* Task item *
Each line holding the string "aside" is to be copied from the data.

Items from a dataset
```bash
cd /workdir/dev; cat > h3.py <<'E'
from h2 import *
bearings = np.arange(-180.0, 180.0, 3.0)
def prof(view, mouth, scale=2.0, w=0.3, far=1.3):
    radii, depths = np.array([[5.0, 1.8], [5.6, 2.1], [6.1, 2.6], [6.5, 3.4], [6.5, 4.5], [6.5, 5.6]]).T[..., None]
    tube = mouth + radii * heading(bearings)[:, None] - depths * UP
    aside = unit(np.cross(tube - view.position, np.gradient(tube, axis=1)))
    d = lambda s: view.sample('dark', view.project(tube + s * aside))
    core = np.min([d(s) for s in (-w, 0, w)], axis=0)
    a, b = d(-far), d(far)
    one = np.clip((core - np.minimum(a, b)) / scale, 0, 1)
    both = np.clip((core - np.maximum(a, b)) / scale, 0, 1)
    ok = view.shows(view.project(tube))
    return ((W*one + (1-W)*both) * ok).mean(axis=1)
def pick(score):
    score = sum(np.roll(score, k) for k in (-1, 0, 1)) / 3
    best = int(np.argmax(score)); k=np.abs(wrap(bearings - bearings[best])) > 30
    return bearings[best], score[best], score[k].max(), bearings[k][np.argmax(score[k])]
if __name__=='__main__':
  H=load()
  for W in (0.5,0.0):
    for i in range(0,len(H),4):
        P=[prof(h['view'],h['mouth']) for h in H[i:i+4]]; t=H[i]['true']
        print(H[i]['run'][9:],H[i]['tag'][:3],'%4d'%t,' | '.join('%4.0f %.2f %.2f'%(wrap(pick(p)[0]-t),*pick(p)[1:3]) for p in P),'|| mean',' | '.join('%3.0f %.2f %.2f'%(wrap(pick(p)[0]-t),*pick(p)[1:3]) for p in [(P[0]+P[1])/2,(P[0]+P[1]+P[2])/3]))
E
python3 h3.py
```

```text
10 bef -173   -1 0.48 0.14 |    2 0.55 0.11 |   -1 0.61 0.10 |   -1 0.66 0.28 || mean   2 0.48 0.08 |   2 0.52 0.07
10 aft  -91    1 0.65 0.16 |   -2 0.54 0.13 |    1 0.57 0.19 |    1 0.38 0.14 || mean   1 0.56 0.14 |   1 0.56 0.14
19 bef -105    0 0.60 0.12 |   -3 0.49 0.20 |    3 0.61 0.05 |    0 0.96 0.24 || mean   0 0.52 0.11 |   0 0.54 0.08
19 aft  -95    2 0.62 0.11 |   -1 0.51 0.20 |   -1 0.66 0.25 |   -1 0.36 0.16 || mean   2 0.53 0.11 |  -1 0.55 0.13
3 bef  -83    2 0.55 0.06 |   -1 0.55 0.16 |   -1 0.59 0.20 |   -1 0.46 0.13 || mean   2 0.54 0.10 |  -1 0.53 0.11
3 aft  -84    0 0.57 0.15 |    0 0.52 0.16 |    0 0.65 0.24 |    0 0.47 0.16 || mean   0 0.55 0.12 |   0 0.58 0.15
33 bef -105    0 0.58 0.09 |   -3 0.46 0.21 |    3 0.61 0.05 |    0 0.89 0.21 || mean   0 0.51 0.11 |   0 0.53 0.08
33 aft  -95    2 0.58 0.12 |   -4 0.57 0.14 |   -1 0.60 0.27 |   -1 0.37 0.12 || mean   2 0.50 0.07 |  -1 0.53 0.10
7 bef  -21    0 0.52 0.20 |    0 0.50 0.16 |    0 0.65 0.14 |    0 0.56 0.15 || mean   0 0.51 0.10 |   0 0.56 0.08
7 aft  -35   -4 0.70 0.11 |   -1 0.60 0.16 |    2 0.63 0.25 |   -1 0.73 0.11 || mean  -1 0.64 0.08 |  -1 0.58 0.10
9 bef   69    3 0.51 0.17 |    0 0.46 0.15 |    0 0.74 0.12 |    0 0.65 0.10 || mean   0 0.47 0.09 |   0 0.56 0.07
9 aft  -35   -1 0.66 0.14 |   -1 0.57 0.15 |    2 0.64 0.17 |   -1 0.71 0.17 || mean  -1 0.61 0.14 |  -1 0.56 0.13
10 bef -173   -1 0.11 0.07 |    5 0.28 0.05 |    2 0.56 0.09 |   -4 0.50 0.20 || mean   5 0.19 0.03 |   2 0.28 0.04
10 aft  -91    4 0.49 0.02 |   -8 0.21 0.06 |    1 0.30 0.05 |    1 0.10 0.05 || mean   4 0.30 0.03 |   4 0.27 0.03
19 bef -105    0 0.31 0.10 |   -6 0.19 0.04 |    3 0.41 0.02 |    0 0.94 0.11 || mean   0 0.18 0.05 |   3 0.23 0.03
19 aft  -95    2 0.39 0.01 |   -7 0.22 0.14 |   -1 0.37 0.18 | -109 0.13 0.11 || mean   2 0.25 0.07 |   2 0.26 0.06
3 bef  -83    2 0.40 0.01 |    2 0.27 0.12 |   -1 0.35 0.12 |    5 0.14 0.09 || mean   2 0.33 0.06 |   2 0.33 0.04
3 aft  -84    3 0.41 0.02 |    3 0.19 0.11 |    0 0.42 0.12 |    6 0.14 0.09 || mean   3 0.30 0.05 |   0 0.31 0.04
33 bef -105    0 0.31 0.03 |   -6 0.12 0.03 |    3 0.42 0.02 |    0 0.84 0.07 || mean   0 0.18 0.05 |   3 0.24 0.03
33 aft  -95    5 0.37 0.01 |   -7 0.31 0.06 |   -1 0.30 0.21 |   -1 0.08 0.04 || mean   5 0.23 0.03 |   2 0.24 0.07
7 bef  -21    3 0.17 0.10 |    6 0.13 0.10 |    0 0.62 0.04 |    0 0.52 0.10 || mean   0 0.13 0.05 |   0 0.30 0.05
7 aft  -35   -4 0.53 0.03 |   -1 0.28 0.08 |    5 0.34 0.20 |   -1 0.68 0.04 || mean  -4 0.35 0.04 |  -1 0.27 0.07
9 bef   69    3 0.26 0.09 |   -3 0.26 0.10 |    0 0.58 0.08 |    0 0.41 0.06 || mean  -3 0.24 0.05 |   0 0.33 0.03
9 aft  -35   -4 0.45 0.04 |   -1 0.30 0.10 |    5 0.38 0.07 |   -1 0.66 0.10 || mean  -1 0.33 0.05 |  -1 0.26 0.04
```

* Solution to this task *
    aside = unit(np.cross(tube - view.position, np.gradient(tube, axis=1)))
    d = lambda s: view.sample('dark', view.project(tube + s * aside))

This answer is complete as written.